Like I said… no surprises.
But interest rates may give us one anyway…
Take a look at this chart of the 30-year Treasury bond yield…
Interest rates have been falling all year. The 30-year Treasury yield kicked off 2014 at 3.95%. It dropped to as low as 3.3% three weeks ago.
With the FOMC tapering its bond-purchasing program, most analysts expected interest rates would rise. Instead, we got the opposite.
The fall in yields wasn’t a straight shot lower. It was a stair-step decline of lower lows and lower highs. Today, interest rates are all the way back down to where they were last June – before the Fed even talked about tapering.
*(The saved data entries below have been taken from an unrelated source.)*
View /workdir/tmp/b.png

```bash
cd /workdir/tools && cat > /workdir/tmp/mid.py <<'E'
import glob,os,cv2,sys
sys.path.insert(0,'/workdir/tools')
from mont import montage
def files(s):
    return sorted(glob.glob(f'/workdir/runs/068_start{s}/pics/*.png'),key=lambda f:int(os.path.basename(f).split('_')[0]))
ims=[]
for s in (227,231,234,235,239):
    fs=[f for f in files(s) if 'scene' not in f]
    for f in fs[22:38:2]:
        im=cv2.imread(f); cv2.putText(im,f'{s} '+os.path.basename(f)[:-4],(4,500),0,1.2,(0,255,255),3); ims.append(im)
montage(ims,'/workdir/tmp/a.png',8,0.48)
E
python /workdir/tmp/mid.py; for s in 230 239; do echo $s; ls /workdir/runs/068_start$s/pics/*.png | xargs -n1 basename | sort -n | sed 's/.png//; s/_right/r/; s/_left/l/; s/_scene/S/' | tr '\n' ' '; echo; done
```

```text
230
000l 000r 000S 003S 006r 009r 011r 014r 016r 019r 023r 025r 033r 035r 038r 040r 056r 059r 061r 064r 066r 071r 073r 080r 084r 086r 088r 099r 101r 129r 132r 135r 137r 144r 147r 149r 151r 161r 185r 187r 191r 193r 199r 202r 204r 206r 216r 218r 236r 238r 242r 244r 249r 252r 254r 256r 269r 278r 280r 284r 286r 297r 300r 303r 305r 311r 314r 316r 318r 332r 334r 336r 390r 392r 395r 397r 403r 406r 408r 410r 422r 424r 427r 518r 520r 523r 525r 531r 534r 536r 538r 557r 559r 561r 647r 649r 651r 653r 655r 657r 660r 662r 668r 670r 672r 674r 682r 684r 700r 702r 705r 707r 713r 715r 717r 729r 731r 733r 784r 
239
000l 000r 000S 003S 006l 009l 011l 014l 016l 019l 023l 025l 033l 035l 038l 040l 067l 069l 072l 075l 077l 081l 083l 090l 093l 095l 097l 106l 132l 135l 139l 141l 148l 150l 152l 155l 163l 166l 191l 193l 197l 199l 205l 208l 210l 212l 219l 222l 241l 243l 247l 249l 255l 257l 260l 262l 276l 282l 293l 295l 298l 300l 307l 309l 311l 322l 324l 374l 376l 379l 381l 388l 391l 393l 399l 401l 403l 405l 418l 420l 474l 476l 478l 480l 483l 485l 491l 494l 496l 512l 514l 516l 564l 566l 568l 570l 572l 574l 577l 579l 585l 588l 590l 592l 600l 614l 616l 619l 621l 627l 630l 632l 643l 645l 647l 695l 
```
Today, it seems most analysts are expecting rates to continue even lower or at least remain at their current depressed levels. They argue the tapering program is going smoothly. Growth in the economy is slow and steady. And the Fed has everything under control.
But here’s the thing…
Rates started moving higher three weeks ago. This time, the 30-year Treasury yield did not form a lower high. It rallied above the blue down-trending resistance line and gave the first signal that interest rates may be ready to start trending higher.
Rates have trended lower over the past week, and the yield is now retesting its former resistance line as support. If rates hold up here and start to bounce, we’ll have the first set of higher highs and higher lows. That will likely indicate the start of a new uptrend for interest rates.
In short, despite what analysts say, interest rates look poised to rally.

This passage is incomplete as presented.